Personally I’ve always thought that PFI or private finance initiative to be little more than a rip off of the tax payers – all that happens is a private company builds the government something and then leases it back at a greatly inflated cost – why on earth the government doesn’t just borrow the money and build it itself I’ll never know. And anybody who believes that private companies are more efficient is living in cloud-cuckoo-land – every company I’ve ever worked for is riddled with inefficiencies: it’s the nature of people – we aren’t machines.
George Monbiot shows why we’ll be paying twice for the M25.
When Labour took power in 1997, it told public servants that there would be no alternative to PFI. “When there is a limited amount of public sector capital available, as there is,” the health secretary, Alan Milburn, announced, “it’s PFI or bust.” After 12 years, the policy hasn’t changed. A leaked email summarising a meeting with the current health secretary, Alan Johnson, in January this year revealed that “PFIs have always been the NHS’s ‘plan A’ for building new hospitals … There was never a ‘plan B’.” If you apply for public funds, you won’t get them: to build a new hospital or school or prison, you must PFI it.
But the bid still has to show that private finance beats the public sector comparator. As Jeremy Colman, then the UK’s assistant auditor-general, pointed out: “If the answer comes out wrong, you don’t get your project.

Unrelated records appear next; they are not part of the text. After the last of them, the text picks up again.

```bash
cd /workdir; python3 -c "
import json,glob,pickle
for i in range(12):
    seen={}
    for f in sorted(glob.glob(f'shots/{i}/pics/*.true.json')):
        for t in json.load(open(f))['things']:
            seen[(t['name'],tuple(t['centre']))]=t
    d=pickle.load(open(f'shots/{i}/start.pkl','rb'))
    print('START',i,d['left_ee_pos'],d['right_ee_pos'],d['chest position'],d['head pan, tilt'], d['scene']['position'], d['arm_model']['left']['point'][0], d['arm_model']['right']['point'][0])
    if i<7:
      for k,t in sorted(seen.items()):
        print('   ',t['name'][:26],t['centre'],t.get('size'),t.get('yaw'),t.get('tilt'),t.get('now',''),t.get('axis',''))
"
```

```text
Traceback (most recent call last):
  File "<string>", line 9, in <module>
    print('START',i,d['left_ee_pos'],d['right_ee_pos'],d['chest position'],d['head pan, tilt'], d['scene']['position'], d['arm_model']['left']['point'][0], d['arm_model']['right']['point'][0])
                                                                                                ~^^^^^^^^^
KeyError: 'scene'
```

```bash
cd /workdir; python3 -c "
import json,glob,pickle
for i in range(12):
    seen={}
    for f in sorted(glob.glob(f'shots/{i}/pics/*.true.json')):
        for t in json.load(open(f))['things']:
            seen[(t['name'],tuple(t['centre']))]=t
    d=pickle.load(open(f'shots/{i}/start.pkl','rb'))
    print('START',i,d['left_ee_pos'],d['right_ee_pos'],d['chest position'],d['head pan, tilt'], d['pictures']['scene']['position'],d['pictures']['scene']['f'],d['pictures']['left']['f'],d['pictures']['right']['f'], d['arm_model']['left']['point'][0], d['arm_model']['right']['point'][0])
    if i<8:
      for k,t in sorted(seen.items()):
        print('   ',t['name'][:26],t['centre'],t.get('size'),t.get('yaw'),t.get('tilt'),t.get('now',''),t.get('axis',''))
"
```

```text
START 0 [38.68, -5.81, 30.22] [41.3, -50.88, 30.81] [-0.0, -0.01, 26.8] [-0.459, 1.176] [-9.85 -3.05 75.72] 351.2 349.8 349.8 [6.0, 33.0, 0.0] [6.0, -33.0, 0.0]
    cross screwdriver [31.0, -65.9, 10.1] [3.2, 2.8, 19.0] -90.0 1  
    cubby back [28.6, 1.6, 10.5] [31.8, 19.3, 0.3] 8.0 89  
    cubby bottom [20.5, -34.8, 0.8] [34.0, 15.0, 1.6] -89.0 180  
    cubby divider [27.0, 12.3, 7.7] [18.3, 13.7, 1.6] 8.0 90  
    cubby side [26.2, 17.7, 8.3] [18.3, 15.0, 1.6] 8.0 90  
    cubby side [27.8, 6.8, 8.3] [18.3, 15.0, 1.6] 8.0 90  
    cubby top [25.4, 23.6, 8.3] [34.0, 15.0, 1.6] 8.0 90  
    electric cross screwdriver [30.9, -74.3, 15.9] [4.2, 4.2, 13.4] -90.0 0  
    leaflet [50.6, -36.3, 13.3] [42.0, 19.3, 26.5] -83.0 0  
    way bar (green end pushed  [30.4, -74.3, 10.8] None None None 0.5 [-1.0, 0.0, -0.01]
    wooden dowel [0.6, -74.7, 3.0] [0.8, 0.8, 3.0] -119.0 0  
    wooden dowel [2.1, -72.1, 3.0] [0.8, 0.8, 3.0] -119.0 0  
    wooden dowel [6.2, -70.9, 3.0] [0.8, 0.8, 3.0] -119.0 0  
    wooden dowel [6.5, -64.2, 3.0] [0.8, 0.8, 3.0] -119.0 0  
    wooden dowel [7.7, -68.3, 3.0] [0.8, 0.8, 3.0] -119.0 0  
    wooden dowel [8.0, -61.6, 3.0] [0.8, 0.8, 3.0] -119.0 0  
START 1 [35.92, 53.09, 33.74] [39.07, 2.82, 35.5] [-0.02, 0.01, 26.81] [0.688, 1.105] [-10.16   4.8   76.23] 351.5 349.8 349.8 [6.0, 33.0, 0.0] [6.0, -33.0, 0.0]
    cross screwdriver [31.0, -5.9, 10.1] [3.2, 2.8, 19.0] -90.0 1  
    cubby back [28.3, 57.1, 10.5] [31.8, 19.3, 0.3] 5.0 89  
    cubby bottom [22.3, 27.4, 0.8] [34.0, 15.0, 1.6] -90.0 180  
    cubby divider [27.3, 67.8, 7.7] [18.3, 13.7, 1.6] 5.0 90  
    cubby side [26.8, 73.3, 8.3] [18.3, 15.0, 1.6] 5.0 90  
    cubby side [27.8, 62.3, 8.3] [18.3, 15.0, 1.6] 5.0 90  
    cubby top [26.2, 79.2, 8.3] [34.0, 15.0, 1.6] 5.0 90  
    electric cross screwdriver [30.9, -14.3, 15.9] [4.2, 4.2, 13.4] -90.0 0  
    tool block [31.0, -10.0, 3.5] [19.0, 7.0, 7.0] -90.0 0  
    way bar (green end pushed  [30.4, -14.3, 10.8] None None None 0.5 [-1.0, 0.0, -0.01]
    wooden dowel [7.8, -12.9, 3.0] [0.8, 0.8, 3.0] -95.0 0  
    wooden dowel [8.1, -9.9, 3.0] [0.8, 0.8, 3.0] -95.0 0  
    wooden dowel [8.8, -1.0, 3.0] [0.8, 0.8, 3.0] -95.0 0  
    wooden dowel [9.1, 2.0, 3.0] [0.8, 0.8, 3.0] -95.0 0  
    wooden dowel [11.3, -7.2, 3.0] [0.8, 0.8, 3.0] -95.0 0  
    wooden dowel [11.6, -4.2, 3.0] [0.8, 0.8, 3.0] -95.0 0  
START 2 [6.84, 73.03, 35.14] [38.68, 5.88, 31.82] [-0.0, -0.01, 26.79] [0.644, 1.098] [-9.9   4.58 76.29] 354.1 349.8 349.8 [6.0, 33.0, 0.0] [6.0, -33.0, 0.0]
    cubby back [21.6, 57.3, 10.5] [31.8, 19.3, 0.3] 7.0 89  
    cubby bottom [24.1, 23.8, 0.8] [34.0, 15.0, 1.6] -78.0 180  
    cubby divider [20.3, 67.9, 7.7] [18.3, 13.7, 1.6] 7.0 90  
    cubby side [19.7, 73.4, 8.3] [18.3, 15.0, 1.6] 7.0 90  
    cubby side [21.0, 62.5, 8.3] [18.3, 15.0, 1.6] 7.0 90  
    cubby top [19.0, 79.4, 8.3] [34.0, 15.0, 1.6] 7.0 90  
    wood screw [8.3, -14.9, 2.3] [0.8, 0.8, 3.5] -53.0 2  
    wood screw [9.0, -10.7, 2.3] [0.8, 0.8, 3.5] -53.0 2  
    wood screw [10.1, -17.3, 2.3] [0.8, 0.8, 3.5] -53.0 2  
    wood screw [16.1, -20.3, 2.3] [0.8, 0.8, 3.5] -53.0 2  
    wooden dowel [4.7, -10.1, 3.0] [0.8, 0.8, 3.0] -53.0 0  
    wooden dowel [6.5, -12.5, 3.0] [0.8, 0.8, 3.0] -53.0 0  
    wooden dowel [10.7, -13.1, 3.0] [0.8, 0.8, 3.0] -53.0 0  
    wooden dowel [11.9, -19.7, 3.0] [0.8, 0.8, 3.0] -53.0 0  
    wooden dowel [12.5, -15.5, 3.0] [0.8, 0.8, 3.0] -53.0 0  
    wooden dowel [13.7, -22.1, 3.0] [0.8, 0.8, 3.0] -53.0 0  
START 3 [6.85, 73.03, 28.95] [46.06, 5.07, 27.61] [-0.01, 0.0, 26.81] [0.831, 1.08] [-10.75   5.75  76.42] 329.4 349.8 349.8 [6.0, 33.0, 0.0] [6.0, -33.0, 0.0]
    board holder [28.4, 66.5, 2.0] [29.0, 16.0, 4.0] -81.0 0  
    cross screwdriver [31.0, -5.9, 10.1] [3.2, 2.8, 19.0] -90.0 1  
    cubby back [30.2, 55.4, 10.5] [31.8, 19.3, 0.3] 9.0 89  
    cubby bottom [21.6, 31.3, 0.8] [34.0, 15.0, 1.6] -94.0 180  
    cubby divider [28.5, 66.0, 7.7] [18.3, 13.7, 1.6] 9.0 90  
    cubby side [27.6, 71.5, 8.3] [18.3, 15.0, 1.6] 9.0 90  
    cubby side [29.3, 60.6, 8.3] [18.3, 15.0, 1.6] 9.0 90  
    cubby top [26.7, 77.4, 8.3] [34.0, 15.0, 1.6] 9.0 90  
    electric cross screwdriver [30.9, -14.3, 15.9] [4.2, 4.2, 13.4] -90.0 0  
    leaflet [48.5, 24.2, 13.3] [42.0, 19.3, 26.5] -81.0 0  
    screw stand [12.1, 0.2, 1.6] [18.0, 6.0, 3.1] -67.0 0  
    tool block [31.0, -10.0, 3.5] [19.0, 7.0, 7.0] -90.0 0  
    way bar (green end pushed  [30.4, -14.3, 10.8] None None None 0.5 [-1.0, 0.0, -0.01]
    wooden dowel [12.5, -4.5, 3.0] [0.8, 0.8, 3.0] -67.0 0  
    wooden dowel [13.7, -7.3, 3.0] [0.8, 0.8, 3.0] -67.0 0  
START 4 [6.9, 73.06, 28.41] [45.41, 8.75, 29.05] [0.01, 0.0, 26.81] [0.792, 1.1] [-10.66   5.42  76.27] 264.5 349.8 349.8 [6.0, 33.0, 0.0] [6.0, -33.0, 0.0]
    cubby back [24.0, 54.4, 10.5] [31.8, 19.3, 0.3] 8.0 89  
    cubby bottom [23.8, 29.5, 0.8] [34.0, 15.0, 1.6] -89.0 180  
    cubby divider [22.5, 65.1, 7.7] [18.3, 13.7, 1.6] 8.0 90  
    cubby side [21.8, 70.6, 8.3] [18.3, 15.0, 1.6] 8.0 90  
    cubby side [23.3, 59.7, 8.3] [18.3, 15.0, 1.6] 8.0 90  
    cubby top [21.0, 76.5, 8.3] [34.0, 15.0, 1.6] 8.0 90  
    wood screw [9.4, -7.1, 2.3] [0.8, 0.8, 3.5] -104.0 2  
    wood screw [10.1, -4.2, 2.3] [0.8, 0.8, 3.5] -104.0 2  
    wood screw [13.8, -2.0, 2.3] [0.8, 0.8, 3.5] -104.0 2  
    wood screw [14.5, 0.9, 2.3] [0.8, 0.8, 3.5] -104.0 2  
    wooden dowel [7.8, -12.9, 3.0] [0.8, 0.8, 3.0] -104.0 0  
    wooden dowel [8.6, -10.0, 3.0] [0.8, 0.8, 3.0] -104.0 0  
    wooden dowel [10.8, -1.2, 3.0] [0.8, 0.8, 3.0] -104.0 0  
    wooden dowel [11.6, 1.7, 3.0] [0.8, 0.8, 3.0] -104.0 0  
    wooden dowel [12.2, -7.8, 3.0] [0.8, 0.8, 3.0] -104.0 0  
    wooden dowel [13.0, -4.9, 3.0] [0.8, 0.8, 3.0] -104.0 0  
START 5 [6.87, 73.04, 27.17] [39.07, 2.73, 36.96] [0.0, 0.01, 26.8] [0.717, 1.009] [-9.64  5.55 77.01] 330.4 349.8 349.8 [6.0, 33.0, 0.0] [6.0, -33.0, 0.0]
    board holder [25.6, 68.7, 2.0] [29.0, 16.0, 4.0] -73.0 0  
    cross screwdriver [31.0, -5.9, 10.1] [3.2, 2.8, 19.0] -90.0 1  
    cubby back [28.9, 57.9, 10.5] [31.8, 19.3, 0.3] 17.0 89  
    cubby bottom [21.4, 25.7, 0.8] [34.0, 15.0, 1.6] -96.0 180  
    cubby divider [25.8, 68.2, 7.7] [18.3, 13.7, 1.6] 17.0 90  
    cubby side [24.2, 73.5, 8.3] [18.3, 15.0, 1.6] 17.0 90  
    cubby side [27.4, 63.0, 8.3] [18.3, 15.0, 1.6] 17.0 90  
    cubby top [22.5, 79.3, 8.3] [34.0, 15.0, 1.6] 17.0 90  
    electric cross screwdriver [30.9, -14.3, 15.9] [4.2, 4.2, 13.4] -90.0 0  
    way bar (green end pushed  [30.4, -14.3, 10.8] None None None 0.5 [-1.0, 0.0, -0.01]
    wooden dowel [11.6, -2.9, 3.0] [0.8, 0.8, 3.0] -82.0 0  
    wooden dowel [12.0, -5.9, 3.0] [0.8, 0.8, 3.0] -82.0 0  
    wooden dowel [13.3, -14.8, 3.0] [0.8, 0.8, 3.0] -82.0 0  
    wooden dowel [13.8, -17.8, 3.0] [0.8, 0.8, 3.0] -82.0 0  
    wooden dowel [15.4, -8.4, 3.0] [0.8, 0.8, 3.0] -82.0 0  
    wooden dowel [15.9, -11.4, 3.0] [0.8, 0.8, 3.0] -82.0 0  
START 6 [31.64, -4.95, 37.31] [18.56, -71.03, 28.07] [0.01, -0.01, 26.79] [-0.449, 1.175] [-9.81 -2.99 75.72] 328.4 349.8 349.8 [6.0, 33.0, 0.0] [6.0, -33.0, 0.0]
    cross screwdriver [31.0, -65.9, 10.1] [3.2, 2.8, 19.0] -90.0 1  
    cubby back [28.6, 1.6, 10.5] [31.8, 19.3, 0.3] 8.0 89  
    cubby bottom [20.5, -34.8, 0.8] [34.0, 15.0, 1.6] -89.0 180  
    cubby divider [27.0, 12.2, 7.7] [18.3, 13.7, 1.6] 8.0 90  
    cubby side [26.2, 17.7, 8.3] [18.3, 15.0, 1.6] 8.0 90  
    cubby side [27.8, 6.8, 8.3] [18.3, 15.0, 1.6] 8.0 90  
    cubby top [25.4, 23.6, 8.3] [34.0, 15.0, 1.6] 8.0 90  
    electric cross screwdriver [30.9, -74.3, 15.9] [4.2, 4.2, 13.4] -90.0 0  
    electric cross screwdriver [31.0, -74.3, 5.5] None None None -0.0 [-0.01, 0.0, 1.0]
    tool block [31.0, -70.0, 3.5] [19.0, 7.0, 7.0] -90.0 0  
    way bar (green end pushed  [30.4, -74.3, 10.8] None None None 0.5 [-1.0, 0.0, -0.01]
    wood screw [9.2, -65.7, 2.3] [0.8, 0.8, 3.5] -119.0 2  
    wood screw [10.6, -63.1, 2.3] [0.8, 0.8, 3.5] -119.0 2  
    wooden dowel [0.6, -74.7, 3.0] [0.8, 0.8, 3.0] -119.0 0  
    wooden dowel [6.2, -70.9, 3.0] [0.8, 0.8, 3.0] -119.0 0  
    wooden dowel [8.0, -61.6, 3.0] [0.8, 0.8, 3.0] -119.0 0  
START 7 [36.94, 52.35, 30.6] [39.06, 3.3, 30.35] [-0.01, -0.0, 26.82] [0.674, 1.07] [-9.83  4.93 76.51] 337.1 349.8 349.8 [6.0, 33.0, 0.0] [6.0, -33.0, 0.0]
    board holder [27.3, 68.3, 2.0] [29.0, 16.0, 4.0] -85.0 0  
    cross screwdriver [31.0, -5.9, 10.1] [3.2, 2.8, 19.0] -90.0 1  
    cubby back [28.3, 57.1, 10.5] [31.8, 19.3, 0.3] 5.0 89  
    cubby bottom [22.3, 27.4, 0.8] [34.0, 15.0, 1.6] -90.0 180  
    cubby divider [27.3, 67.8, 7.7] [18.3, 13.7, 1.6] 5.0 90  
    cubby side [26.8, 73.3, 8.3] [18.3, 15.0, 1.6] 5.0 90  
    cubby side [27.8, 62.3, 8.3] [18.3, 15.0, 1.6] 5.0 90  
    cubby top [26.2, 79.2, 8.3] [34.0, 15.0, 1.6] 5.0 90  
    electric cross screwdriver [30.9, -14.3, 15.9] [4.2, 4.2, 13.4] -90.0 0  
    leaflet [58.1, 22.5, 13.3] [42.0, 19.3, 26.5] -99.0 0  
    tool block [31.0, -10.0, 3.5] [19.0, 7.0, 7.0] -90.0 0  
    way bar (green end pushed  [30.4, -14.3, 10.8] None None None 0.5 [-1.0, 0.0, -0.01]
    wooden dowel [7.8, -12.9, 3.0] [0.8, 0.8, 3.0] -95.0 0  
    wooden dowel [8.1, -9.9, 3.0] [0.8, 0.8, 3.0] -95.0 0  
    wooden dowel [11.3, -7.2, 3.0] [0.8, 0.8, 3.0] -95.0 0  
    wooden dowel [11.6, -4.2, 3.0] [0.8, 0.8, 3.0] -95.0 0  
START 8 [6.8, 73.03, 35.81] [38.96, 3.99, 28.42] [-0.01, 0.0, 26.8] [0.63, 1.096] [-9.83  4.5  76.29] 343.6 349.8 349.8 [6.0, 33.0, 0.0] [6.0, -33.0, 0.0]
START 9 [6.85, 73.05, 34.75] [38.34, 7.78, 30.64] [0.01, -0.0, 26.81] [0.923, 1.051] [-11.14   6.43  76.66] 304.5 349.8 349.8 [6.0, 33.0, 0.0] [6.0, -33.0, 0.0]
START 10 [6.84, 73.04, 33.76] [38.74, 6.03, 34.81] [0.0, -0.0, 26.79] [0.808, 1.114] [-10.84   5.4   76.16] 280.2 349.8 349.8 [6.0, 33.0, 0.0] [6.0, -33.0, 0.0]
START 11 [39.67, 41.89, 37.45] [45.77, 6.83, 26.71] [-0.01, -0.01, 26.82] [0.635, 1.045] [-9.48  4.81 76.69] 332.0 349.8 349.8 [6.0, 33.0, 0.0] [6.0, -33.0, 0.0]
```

So the answer doesn’t come out wrong very often.” Some of the public sector comparators used, he said, are “utter rubbish” and “utterly irrelevant”.
How do you produce the right answer? By costing risk the right way. When private companies take on a PFI project, they are deemed to acquire risks that the state would otherwise have carried. These risks carry a price, which proves to be remarkably responsive to the outcome you want. A paper in the British Medical Journal shows that before risk was costed, the hospital schemes it studied would have been built much more cheaply with public funds. After the risk was costed, they all tipped the other way; in several cases by less than 0.1%.
Britain’s PFI rip-offs would make the Camorra splutter into their grappa. A bridge from the mainland to Skye, which shouldn’t have cost more than £15m, stung local people and the taxpayer for £93.6m. A hospital scheme in Coventry was reverse-engineered by health chiefs to attract private capital. The city’s two hospitals were to have been renovated by the public sector for £30m. Instead, they were demolished and one was rebuilt for £410m. To attract backers for the Norfolk and Norwich University hospital, the Department of Health, acting on instructions from the Treasury, left a £95m sweetener in the contract. The companies that built the first eight PFI road schemes in the UK have made average annual operating profits of 68% (all references are on my website). But the worst is yet to come.
Like the hospital in Coventry, the M25 widening scheme appears to have been designed to maximise corporate profits. The Campaign for Better Transport points out that if the whole scheme had used existing hard shoulders rather than building new lanes, the total cost would have been £478m – not £5bn. Like all PFI projects, because the contract is so long and the costs of breaking it are so high, this road widening locks us into existing transport patterns: if in future a government tries to respond to climate change or peak oil by changing the way we travel, it will have to pay a crushing penalty to the companies that enlarged the road. Those perversities are standard. But this scheme gets much weirder.
The government, as usual, is telling us as little as it can get away with. But the Department for Transport has admitted that, to make the project viable, it might have to bail out the M25 consortium. Some reports suggest that to make sure the consortium remains solvent during the construction phase of the contract – which is worth £1.3bn – the government will have to lend it £400m. The European Investment Bank has already pledged £500m – which is also taxpayers’ money. This private finance initiative scheme doesn’t require much private finance, or initiative.
If the government underwrites the scheme, the greater part of the risk will fall on taxpayers, negating the entire rationale of PFI. But, citing higher lending risks during the recession, the banks backing PFI infrastructure projects have increased their margins, in some cases by 500%. The government will lend or promise to lend cheap money to the banks, which will then charge us, through the consortium, stonking rates of interest for the use of our own cash.
Weird enough for you yet? Well, one of the banks reported to be backing the scheme is RBS. The taxpayer now owns 58% of it. This is likely to rise soon to 95%. If the government underwrites the M25 expansion, it will in effect be bailing out RBS twice, then charging itself for the privilege – and for the bankers’ fees, including salaries and bonuses. RBS – in other words, you and me – already has £10bn invested in PFI schemes in this country, for which we are paying extravagant rates. George Monbiot, The Guardian.
I’ve quote too much of George’s article, however, what has happened to the Labour party that it effectively is siphoning off money from the poorest of us and shovelling it into the pockets of very wealthy amoral bankers?